Outside, via the reconstructed wooden doors, we decided to sit down to eat the lunch we brought. As to be expected, we were distracted by some birds, including a beautiful grey wagtail dashing about the stream’s gentle currents and a pair of nesting great tits, busy with preparing their nest in the trunk of a nearby tree. When lunch was over we got back up and continued along the stream, when suddenly we spotted a few small, yellow birds. Only a few record shots of them drinking enabled us to identify them as siskins, and this was the first time either of us was seeing them. When they disappeared we moved on and enjoyed the sights of the Jerusalem sage and pink garlic flowers.

Songbird paradise (photo Adam Ota)

But then, when sitting at a picnic table near the stream, just waiting for the birds to return now that all the schoolchildren were gone, it began to get interesting. First, Adam filmed a white-breasted kingfisher eating a lizard in its entirety. Next, a small flock of siskins showed up and began to eat from the fruit tree that was in front of us (see the video below). Other songbirds joined in, including chaffinches and warblers, and then the kingfisher came back. This time he had a small snake in his bill, which to me looked like a Dahl’s whip snake, and we scrambled to take pictures. Unfortunately for us (and the snake), the kingfisher decided to take his meal in the cover of a thick bush and our photographic wishes were thus rejected.
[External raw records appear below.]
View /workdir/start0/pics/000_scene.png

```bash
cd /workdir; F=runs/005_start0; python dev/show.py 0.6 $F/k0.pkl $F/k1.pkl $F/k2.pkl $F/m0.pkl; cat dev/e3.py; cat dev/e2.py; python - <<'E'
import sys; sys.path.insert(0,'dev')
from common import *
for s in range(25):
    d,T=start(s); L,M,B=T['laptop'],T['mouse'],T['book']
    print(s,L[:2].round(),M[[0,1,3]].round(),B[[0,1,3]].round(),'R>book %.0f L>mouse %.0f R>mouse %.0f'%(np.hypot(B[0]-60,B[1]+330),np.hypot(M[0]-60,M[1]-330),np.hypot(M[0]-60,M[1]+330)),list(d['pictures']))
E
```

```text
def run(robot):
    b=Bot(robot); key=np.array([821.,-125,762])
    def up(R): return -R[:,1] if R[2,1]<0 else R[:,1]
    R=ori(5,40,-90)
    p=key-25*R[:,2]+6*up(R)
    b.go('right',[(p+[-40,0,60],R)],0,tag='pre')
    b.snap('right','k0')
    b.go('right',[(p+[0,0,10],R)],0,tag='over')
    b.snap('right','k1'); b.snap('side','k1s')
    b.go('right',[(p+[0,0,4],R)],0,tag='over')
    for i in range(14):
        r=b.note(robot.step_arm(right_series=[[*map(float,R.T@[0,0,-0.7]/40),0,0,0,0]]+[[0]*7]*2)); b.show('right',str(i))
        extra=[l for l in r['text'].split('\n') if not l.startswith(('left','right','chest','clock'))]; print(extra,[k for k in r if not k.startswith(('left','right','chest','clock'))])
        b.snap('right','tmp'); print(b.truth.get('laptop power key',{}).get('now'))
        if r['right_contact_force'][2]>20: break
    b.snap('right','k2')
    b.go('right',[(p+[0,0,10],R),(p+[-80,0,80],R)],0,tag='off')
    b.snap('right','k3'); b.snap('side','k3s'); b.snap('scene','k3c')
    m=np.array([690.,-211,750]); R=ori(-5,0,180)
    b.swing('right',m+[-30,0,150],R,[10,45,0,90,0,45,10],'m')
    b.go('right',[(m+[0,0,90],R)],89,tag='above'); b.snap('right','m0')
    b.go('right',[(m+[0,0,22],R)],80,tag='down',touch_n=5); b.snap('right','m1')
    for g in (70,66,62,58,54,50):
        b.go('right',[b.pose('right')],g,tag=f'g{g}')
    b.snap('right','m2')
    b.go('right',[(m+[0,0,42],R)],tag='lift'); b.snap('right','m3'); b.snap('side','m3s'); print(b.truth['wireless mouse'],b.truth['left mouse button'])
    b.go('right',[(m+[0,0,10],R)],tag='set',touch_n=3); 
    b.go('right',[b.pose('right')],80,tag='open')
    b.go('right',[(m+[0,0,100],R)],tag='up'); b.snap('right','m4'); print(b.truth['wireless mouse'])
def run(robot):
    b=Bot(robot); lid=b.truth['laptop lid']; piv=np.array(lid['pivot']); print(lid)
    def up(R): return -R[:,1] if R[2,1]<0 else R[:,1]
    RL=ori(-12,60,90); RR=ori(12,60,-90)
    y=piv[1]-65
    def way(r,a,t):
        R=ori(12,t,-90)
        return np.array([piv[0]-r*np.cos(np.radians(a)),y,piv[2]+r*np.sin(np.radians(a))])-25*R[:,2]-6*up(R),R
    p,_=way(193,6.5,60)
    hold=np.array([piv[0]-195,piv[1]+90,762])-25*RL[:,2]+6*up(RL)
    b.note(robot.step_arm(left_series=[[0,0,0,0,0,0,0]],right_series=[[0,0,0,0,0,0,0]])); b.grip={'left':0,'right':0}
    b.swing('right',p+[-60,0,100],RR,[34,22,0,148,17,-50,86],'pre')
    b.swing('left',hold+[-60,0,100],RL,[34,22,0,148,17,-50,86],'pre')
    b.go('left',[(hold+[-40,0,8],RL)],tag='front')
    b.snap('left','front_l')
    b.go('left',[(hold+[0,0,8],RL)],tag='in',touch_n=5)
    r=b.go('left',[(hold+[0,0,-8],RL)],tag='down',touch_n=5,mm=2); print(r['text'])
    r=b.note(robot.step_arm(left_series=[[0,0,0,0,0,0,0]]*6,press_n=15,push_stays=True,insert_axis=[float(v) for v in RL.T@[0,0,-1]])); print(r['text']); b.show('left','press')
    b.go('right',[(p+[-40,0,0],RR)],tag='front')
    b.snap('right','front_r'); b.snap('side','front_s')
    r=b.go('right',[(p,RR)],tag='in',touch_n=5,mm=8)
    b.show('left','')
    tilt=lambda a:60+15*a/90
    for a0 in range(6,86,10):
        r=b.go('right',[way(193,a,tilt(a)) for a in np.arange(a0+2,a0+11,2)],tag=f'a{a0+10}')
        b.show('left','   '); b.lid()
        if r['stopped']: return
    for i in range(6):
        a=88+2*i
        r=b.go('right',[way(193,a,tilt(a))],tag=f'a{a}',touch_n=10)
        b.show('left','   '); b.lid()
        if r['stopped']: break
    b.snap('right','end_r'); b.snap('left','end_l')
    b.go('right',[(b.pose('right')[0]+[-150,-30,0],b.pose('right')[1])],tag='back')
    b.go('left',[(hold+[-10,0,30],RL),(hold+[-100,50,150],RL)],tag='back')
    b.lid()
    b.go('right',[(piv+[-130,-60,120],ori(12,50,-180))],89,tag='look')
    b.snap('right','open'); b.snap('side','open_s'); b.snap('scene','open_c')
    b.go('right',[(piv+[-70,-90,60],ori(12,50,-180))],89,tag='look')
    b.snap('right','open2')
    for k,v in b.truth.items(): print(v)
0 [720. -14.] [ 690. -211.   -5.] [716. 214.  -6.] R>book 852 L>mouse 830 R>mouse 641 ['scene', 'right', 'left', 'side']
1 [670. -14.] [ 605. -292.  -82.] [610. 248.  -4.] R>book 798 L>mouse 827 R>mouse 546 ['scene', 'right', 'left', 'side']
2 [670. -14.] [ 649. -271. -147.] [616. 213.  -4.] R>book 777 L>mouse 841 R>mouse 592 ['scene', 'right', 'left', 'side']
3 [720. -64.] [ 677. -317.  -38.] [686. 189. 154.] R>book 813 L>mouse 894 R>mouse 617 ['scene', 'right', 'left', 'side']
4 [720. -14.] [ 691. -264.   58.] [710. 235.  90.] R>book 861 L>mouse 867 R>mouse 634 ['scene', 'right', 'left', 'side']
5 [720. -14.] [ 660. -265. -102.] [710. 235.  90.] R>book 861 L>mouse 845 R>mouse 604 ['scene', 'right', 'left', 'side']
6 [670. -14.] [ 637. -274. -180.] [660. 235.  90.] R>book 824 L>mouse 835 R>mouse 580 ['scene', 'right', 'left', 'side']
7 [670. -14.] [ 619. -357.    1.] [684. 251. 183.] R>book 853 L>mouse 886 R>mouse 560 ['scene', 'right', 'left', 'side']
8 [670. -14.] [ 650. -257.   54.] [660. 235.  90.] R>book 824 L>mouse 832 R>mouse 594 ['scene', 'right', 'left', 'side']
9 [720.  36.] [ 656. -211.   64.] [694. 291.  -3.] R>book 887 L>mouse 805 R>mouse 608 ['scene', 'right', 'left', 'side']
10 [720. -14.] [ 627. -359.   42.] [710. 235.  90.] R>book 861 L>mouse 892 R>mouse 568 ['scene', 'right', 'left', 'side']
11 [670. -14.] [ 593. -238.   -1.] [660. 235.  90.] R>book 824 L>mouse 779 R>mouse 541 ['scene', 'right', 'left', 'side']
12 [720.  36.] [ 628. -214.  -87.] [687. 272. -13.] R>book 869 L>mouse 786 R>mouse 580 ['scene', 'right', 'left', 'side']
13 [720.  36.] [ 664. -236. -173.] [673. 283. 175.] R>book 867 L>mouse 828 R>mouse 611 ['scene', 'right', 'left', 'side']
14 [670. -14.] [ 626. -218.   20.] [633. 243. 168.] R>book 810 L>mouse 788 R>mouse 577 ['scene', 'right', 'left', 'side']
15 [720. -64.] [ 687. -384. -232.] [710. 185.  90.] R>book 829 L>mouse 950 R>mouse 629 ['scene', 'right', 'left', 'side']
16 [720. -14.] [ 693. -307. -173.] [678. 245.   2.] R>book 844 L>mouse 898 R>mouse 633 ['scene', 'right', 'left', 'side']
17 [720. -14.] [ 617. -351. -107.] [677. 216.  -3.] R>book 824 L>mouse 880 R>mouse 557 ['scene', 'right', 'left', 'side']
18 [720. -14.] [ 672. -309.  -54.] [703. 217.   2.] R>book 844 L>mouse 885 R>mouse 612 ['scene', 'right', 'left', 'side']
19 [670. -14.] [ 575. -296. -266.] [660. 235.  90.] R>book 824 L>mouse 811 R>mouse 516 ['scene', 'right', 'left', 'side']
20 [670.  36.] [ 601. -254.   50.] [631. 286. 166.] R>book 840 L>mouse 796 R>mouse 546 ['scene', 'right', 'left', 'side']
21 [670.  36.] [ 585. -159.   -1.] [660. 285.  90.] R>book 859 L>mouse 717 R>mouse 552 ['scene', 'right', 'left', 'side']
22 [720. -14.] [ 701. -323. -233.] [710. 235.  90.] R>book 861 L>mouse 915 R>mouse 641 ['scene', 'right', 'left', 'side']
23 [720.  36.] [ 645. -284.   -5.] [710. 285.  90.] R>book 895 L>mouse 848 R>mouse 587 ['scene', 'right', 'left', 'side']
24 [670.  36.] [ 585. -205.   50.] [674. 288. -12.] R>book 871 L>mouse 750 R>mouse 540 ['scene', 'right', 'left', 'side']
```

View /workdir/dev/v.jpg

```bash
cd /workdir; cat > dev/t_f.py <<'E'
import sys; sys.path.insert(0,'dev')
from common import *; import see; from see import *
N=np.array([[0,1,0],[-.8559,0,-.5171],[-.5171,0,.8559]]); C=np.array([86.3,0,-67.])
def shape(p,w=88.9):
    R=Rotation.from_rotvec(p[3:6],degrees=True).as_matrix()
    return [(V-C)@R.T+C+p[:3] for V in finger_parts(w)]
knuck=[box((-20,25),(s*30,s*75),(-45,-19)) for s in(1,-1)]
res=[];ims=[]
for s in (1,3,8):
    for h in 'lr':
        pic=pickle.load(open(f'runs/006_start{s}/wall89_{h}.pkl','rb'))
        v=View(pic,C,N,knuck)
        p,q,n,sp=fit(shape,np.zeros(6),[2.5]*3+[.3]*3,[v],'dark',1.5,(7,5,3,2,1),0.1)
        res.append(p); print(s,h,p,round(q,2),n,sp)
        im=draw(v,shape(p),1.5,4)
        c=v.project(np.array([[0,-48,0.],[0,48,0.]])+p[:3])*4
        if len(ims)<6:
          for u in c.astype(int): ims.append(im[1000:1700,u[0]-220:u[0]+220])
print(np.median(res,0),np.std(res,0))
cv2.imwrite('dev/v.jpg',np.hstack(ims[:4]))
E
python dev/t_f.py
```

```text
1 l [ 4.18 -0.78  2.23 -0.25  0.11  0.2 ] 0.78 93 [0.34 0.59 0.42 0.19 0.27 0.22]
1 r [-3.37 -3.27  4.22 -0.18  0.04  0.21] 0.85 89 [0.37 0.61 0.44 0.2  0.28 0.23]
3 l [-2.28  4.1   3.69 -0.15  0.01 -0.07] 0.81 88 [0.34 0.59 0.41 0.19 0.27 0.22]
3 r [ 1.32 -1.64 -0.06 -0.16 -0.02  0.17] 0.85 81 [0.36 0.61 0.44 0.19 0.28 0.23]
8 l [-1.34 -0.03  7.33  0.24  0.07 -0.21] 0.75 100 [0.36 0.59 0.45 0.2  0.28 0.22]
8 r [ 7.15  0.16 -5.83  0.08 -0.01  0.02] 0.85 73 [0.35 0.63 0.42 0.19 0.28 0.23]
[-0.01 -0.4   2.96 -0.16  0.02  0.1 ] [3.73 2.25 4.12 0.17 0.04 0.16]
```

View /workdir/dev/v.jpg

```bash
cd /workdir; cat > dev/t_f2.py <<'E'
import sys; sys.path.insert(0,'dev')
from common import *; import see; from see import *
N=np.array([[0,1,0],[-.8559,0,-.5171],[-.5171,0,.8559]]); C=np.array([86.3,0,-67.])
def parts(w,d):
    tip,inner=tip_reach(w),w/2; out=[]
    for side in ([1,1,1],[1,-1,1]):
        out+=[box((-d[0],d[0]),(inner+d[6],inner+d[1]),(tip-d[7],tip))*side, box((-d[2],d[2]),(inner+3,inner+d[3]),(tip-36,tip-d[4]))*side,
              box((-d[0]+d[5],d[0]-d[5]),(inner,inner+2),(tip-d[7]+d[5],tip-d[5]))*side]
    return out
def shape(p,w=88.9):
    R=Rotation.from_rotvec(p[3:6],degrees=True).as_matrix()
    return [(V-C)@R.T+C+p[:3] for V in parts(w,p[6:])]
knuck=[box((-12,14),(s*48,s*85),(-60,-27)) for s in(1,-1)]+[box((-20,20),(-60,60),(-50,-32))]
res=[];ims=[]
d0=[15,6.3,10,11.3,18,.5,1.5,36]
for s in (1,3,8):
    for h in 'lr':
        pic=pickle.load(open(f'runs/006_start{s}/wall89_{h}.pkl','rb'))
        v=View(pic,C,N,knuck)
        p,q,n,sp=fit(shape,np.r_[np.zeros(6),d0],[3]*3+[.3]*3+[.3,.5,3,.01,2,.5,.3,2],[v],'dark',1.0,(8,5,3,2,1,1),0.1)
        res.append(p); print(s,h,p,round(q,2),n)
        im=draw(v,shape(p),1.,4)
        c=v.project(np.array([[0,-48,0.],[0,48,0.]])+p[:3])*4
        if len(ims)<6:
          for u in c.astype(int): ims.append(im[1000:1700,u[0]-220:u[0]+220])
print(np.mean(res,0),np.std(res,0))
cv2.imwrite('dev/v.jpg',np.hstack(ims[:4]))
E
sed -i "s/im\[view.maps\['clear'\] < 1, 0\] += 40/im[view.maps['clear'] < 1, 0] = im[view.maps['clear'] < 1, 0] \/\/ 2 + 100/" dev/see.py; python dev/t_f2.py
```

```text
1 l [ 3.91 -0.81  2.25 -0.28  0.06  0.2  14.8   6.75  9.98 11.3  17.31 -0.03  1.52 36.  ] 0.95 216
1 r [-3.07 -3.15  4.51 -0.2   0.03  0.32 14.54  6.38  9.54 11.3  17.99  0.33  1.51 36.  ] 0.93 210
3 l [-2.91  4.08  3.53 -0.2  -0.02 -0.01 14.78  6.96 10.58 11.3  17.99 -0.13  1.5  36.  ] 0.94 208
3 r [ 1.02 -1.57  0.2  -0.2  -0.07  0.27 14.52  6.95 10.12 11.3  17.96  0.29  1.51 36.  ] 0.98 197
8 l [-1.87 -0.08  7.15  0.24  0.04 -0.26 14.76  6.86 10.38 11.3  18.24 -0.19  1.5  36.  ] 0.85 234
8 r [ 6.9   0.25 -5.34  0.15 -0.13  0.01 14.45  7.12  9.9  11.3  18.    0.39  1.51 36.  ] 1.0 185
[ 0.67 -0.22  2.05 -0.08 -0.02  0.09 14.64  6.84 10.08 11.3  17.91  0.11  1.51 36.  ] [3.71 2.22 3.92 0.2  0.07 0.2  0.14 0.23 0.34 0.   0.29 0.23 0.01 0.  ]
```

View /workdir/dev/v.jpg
While we were enjoying the siskins, we joked that there were probably eagles soaring overhead. With true comical timing, we saw two lesser spotted eagles migrating north, flying high up in the thermals. If that wasn’t enough, two short-toed eagles made an appearance shortly thereafter, soaring in circles above us.

Outside Ein Hemed

With that we decided that it was time to leave our pleasant little birding spot and continue on, with hopes of more birds of prey sightings. As we left the park we indeed saw another bird of prey, a steppe buzzard soaring far, far away to the east. We found a trail to take us eastward, as we were hoping to reach the nearby Castel, even though it was getting late in the day. The trail was nice and we saw plenty of birds and a handful of knapweed fritillary butterflies flying about.

Knapweed fritillary

There was, however, a surprise up ahead: a female goat had just given birth to her second kid beneath the shade of a tree and the somewhat gruesome scene was just there for us to see. It was an interesting moment, being kind of turned away by the bloody sight yet fascinated by the tender gift of life. We took some pictures and continued on. Nothing of much interest happened until we found ourselves fenced in on some guy’s property. We tried leaving through the front gate but it was locked, and there wasn’t any simple way of getting out. Laughing at our absurd situation, we even tried the house door, hoping there’d be someone to let us out. In the end, left to our own devices, we decided to hop the gate and continued merrily along our way.

Specks in the sky (photo Adam Ota)

Castel was closed for the day and so we wandered on in search for food, keeping a constant eye out for birds of prey in the skies. Adam spotted a few tiny black dots in the sea of blue, and with his 40x optical zoom we were able to identify them as another steppe buzzard and a booted eagle.

Here comes the moon…

We found a decent restaurant to get schwarma at (my first time in a long while) and ate with our eyes to the sky. I’d be lying if I said that we didn’t have a moment of panic when an eagle passed by overhead, as we put down our food in favour of our cameras. But the food was delicious and we felt reinvigorated to continue our birding pursuit. We succeeded in spotting some greater spotted eagles migrating northward as the sun slowly set, the day coming to an end for both us and the eagles.

  1. I guess many people (erroneously) started referring to the blackbirds as mynas.